Van Gastel tak risau walaupun PSIM kehilangan beberapa pemain kunci

DKI Jakarta – Kepelatihan PSIM Yogyakarta Jean-Paul van Gastel mengungkapkan dirinya tak risau walaupun timnya kehilangan beberapa pemain kunci pada pertandingan pekan ke-16 BRI Super League menghadapi Semen Padang di Stadion Sultan Agung, Bantul, Minggu.
Dikutip dari laman resmi klub, Minggu, Van Gastel memaparkan enggan menjadikan absennya pemain sebagai alasan untuk PSIM Yogyakarta tidak ada tampil maksimal sewaktu menjamu Semen Padang.
"Sangat disayangkan ada beberapa pemain cedera. Namun, saya sudah ada tekankan sejak hari pertama bahwa pemain yang tersebut bukanlah starter harus setiap saat siap ketika grup membutuhkan," ungkap Van Gastel.
Pada pertandingan menghadapi Semen Padang, PSIM Yogyakarta dipastikan harus kehilangan Anton Fase serta Yusaku Yamadera sebab cedera juga Raka Cahyana yang mana menjalani hukuman akumulasi kartu.
Pelatih berkebangsaan Belanda itu menafsirkan situasi ini sebagai peluang bagi pemain pelapis untuk menampilkan kemampuannya serta merancang kekompakan grup yang digunakan lebih besar solid.
"Semakin lama Saku (Yusaku) cedera, semakin banyak kesempatan Teddy atau Andy bermain. Ini adalah menghasilkan chemistry merekan dengan regu terbentuk lebih banyak cepat," tegas Van Gastel.
Sementara itu, Dokter Tim PSIM Yogyakarta Hansel menjelaskan situasi terbaru dari Anton Fase dan juga Yusaku Yamadera yang digunakan harus absen pada laga menghadapi Semen Padang.

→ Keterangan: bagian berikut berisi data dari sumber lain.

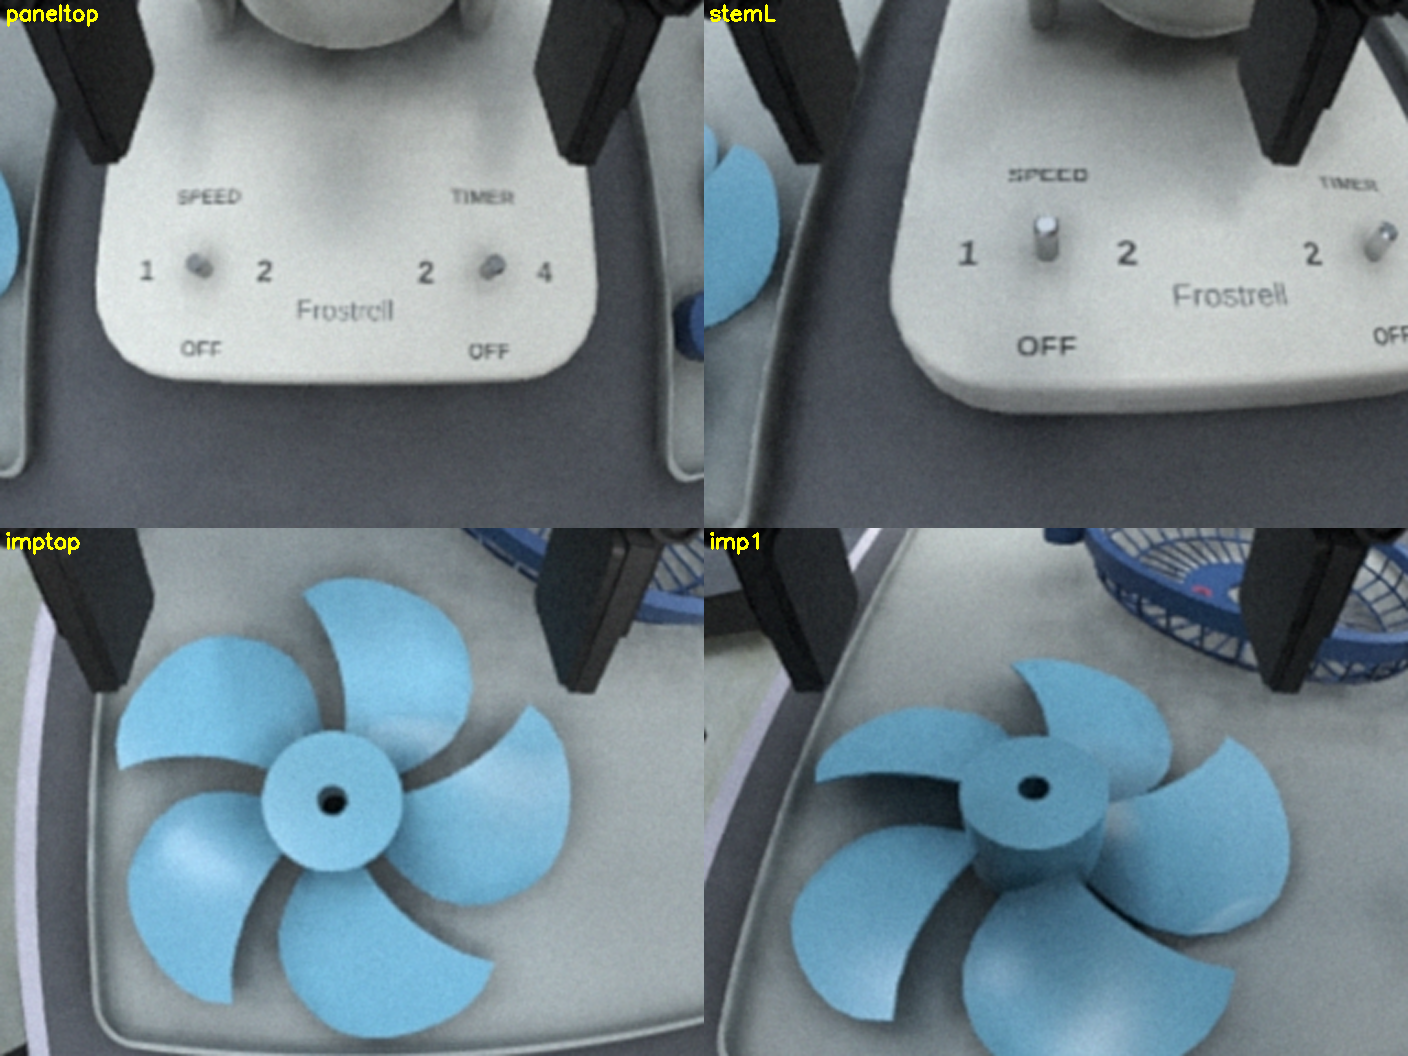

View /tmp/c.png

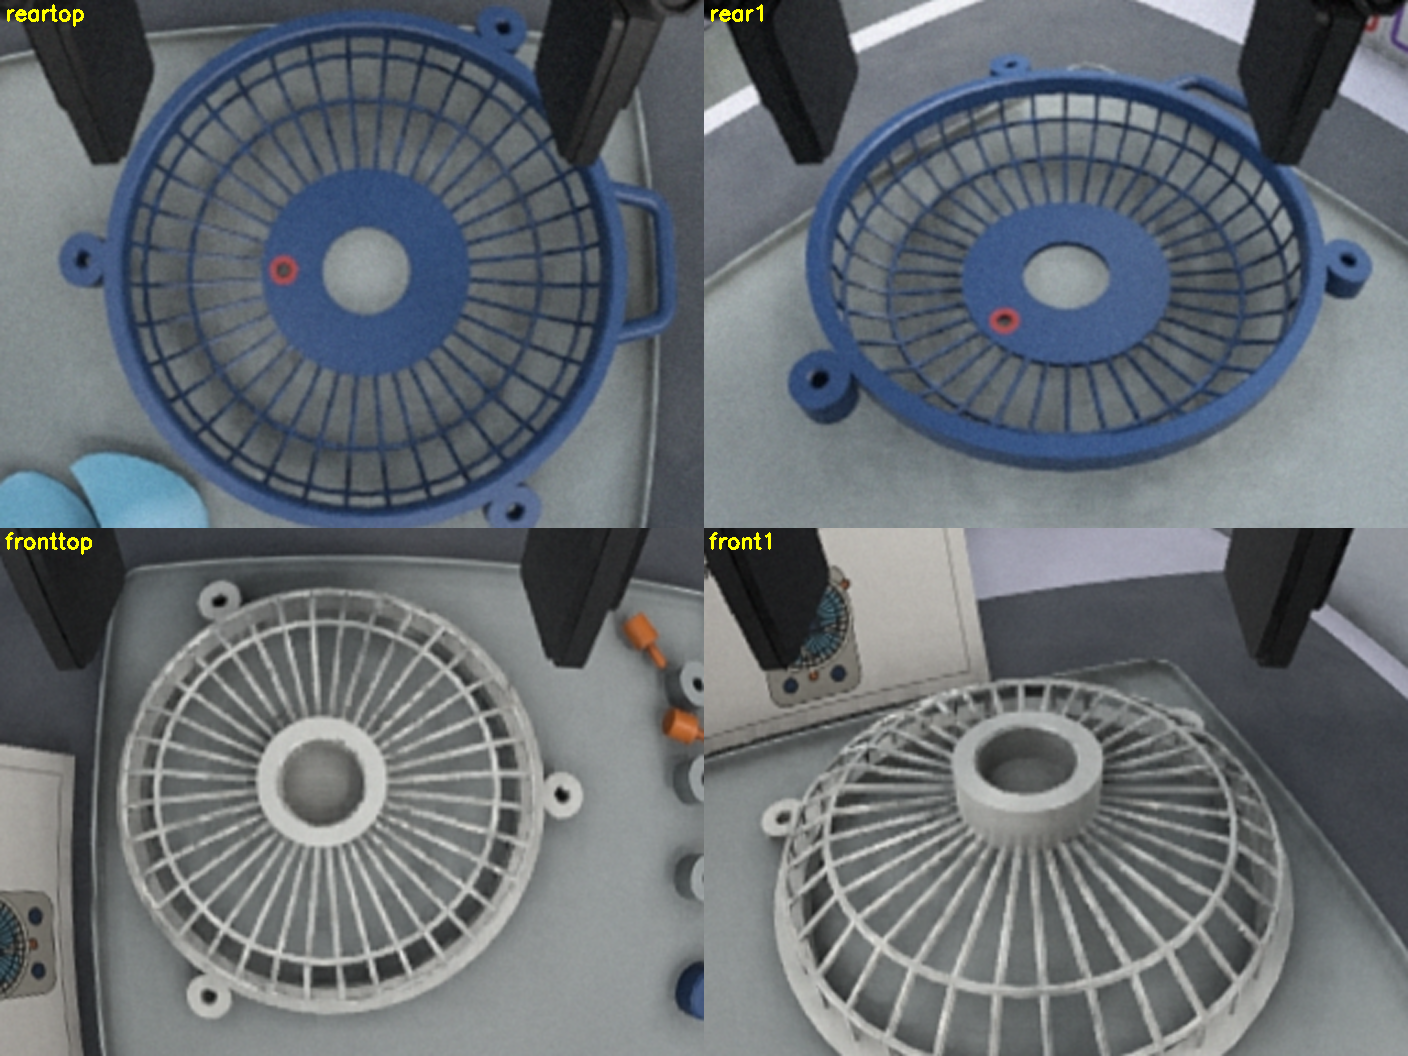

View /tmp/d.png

"Hasil rontgen Anton menunjukkan adanya cedera baru, yakni incomplete fracture pada jari jempol kaki kanan. Untuk Yusaku, rencananya kita istirahatkan sementara akibat keluhan nyeri tendon Achilles, kemungkinan butuh waktu satu sekitar semingguan lagi pemulihannya," ungkap Hansel.
PSIM Yogyakarta ketika ini berada di dalam peringkat ketujuh klasemen sementara Super League dengan 24 poin dari 15 pertandingan, unggul 14 poin dari Semen Padang dalam kedudukan 16.
Dilarang keras mengambil konten, melakukan crawling atau pengindeksan otomatis untuk Kecerdasan Buatan dalam website web ini tanpa izin tercatat dari Kantor Berita ANTARA.